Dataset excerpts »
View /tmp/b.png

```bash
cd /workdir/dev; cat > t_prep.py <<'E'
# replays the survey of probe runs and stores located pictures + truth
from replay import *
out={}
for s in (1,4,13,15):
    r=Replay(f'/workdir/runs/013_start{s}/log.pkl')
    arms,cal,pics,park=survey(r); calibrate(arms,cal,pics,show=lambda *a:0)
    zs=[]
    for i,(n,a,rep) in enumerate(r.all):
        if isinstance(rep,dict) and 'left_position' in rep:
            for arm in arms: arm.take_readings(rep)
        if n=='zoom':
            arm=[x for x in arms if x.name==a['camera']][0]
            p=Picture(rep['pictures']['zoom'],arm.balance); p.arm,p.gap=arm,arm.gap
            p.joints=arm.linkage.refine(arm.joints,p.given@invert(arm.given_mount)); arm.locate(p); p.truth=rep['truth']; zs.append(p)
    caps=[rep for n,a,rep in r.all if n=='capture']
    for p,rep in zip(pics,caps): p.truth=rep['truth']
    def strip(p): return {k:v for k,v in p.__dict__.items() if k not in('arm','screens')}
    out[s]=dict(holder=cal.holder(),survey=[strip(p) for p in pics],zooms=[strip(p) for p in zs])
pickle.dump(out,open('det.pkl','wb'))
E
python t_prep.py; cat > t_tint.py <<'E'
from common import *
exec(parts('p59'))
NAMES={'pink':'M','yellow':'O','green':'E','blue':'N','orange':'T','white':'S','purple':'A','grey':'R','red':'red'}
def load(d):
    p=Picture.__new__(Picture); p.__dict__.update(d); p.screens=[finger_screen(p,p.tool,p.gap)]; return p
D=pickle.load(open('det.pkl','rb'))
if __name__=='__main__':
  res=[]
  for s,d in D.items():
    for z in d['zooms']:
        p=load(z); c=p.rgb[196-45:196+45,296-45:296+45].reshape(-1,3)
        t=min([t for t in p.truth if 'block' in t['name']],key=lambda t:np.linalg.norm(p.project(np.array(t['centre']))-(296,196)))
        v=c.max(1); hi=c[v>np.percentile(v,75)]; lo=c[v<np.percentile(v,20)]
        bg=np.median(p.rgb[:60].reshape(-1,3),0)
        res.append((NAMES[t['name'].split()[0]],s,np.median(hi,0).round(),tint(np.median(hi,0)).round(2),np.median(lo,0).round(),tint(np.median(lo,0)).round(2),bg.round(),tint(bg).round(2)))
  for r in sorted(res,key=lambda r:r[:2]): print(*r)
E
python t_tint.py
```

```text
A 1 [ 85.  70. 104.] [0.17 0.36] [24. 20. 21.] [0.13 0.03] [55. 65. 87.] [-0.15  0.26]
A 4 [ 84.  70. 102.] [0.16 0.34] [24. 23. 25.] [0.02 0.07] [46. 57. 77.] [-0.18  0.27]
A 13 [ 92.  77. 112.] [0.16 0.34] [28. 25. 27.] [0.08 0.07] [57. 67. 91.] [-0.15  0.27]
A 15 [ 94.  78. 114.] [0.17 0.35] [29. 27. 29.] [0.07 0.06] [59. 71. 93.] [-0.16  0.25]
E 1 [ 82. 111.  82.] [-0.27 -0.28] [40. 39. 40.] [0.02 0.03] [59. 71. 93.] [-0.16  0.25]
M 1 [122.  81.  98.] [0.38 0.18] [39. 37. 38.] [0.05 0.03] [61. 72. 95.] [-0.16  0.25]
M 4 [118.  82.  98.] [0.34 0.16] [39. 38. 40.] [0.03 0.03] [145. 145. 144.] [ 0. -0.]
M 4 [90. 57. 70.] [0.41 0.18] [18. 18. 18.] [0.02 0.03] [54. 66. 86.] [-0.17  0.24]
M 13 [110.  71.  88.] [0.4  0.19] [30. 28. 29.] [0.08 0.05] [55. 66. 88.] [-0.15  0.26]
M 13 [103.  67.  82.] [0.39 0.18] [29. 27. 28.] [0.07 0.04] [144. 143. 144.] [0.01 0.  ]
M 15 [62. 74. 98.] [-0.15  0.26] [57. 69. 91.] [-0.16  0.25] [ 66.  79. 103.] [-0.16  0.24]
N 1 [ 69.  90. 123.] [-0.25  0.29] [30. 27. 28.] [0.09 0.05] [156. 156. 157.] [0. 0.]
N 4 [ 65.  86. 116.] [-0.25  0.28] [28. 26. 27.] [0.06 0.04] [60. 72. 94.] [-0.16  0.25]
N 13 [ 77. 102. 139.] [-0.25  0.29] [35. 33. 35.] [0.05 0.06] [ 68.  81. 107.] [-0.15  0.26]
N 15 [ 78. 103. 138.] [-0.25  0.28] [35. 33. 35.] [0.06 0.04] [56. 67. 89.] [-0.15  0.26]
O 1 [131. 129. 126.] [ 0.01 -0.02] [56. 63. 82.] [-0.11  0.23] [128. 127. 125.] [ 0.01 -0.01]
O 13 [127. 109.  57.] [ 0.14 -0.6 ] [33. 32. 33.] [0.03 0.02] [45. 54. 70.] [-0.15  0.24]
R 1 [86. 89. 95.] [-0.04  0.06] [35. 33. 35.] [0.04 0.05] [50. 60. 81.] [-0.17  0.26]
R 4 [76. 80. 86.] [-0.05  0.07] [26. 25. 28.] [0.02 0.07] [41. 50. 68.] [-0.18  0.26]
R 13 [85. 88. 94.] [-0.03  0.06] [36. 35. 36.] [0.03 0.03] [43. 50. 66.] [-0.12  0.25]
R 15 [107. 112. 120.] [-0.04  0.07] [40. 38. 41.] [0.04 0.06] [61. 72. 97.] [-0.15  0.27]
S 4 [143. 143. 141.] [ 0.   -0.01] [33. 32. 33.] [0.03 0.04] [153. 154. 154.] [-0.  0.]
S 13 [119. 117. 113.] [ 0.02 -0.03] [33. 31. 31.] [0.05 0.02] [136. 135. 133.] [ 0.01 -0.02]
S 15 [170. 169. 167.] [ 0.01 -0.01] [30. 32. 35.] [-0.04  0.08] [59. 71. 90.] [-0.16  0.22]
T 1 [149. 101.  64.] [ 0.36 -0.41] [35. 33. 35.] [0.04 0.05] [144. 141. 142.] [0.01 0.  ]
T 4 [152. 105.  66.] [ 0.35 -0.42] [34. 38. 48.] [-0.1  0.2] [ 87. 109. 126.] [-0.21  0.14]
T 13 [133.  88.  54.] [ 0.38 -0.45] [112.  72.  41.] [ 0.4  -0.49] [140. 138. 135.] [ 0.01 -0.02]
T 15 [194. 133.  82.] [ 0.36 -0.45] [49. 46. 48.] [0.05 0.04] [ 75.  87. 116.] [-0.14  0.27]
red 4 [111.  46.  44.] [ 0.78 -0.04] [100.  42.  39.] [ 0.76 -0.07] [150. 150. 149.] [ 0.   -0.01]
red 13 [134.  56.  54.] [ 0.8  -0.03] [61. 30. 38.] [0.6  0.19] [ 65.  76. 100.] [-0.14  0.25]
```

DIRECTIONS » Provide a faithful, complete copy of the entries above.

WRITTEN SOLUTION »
View /tmp/b.png

```bash
cd /workdir/dev; cat > t_prep.py <<'E'
# replays the survey of probe runs and stores located pictures + truth
from replay import *
out={}
for s in (1,4,13,15):
    r=Replay(f'/workdir/runs/013_start{s}/log.pkl')
    arms,cal,pics,park=survey(r); calibrate(arms,cal,pics,show=lambda *a:0)
    zs=[]
    for i,(n,a,rep) in enumerate(r.all):
        if isinstance(rep,dict) and 'left_position' in rep:
            for arm in arms: arm.take_readings(rep)
        if n=='zoom':
            arm=[x for x in arms if x.name==a['camera']][0]
            p=Picture(rep['pictures']['zoom'],arm.balance); p.arm,p.gap=arm,arm.gap
            p.joints=arm.linkage.refine(arm.joints,p.given@invert(arm.given_mount)); arm.locate(p); p.truth=rep['truth']; zs.append(p)
    caps=[rep for n,a,rep in r.all if n=='capture']
    for p,rep in zip(pics,caps): p.truth=rep['truth']
    def strip(p): return {k:v for k,v in p.__dict__.items() if k not in('arm','screens')}
    out[s]=dict(holder=cal.holder(),survey=[strip(p) for p in pics],zooms=[strip(p) for p in zs])
pickle.dump(out,open('det.pkl','wb'))
E
python t_prep.py; cat > t_tint.py <<'E'
from common import *
exec(parts('p59'))
NAMES={'pink':'M','yellow':'O','green':'E','blue':'N','orange':'T','white':'S','purple':'A','grey':'R','red':'red'}
def load(d):
    p=Picture.__new__(Picture); p.__dict__.update(d); p.screens=[finger_screen(p,p.tool,p.gap)]; return p
D=pickle.load(open('det.pkl','rb'))
if __name__=='__main__':
  res=[]
  for s,d in D.items():
    for z in d['zooms']:
        p=load(z); c=p.rgb[196-45:196+45,296-45:296+45].reshape(-1,3)
        t=min([t for t in p.truth if 'block' in t['name']],key=lambda t:np.linalg.norm(p.project(np.array(t['centre']))-(296,196)))
        v=c.max(1); hi=c[v>np.percentile(v,75)]; lo=c[v<np.percentile(v,20)]
        bg=np.median(p.rgb[:60].reshape(-1,3),0)
        res.append((NAMES[t['name'].split()[0]],s,np.median(hi,0).round(),tint(np.median(hi,0)).round(2),np.median(lo,0).round(),tint(np.median(lo,0)).round(2),bg.round(),tint(bg).round(2)))
  for r in sorted(res,key=lambda r:r[:2]): print(*r)
E
python t_tint.py
```

```text
A 1 [ 85.  70. 104.] [0.17 0.36] [24. 20. 21.] [0.13 0.03] [55. 65. 87.] [-0.15  0.26]
A 4 [ 84.  70. 102.] [0.16 0.34] [24. 23. 25.] [0.02 0.07] [46. 57. 77.] [-0.18  0.27]
A 13 [ 92.  77. 112.] [0.16 0.34] [28. 25. 27.] [0.08 0.07] [57. 67. 91.] [-0.15  0.27]
A 15 [ 94.  78. 114.] [0.17 0.35] [29. 27. 29.] [0.07 0.06] [59. 71. 93.] [-0.16  0.25]
E 1 [ 82. 111.  82.] [-0.27 -0.28] [40. 39. 40.] [0.02 0.03] [59. 71. 93.] [-0.16  0.25]
M 1 [122.  81.  98.] [0.38 0.18] [39. 37. 38.] [0.05 0.03] [61. 72. 95.] [-0.16  0.25]
M 4 [118.  82.  98.] [0.34 0.16] [39. 38. 40.] [0.03 0.03] [145. 145. 144.] [ 0. -0.]
M 4 [90. 57. 70.] [0.41 0.18] [18. 18. 18.] [0.02 0.03] [54. 66. 86.] [-0.17  0.24]
M 13 [110.  71.  88.] [0.4  0.19] [30. 28. 29.] [0.08 0.05] [55. 66. 88.] [-0.15  0.26]
M 13 [103.  67.  82.] [0.39 0.18] [29. 27. 28.] [0.07 0.04] [144. 143. 144.] [0.01 0.  ]
M 15 [62. 74. 98.] [-0.15  0.26] [57. 69. 91.] [-0.16  0.25] [ 66.  79. 103.] [-0.16  0.24]
N 1 [ 69.  90. 123.] [-0.25  0.29] [30. 27. 28.] [0.09 0.05] [156. 156. 157.] [0. 0.]
N 4 [ 65.  86. 116.] [-0.25  0.28] [28. 26. 27.] [0.06 0.04] [60. 72. 94.] [-0.16  0.25]
N 13 [ 77. 102. 139.] [-0.25  0.29] [35. 33. 35.] [0.05 0.06] [ 68.  81. 107.] [-0.15  0.26]
N 15 [ 78. 103. 138.] [-0.25  0.28] [35. 33. 35.] [0.06 0.04] [56. 67. 89.] [-0.15  0.26]
O 1 [131. 129. 126.] [ 0.01 -0.02] [56. 63. 82.] [-0.11  0.23] [128. 127. 125.] [ 0.01 -0.01]
O 13 [127. 109.  57.] [ 0.14 -0.6 ] [33. 32. 33.] [0.03 0.02] [45. 54. 70.] [-0.15  0.24]
R 1 [86. 89. 95.] [-0.04  0.06] [35. 33. 35.] [0.04 0.05] [50. 60. 81.] [-0.17  0.26]
R 4 [76. 80. 86.] [-0.05  0.07] [26. 25. 28.] [0.02 0.07] [41. 50. 68.] [-0.18  0.26]
R 13 [85. 88. 94.] [-0.03  0.06] [36. 35. 36.] [0.03 0.03] [43. 50. 66.] [-0.12  0.25]
R 15 [107. 112. 120.] [-0.04  0.07] [40. 38. 41.] [0.04 0.06] [61. 72. 97.] [-0.15  0.27]
S 4 [143. 143. 141.] [ 0.   -0.01] [33. 32. 33.] [0.03 0.04] [153. 154. 154.] [-0.  0.]
S 13 [119. 117. 113.] [ 0.02 -0.03] [33. 31. 31.] [0.05 0.02] [136. 135. 133.] [ 0.01 -0.02]
S 15 [170. 169. 167.] [ 0.01 -0.01] [30. 32. 35.] [-0.04  0.08] [59. 71. 90.] [-0.16  0.22]
T 1 [149. 101.  64.] [ 0.36 -0.41] [35. 33. 35.] [0.04 0.05] [144. 141. 142.] [0.01 0.  ]
T 4 [152. 105.  66.] [ 0.35 -0.42] [34. 38. 48.] [-0.1  0.2] [ 87. 109. 126.] [-0.21  0.14]
T 13 [133.  88.  54.] [ 0.38 -0.45] [112.  72.  41.] [ 0.4  -0.49] [140. 138. 135.] [ 0.01 -0.02]
T 15 [194. 133.  82.] [ 0.36 -0.45] [49. 46. 48.] [0.05 0.04] [ 75.  87. 116.] [-0.14  0.27]
red 4 [111.  46.  44.] [ 0.78 -0.04] [100.  42.  39.] [ 0.76 -0.07] [150. 150. 149.] [ 0.   -0.01]
red 13 [134.  56.  54.] [ 0.8  -0.03] [61. 30. 38.] [0.6  0.19] [ 65.  76. 100.] [-0.14  0.25]
```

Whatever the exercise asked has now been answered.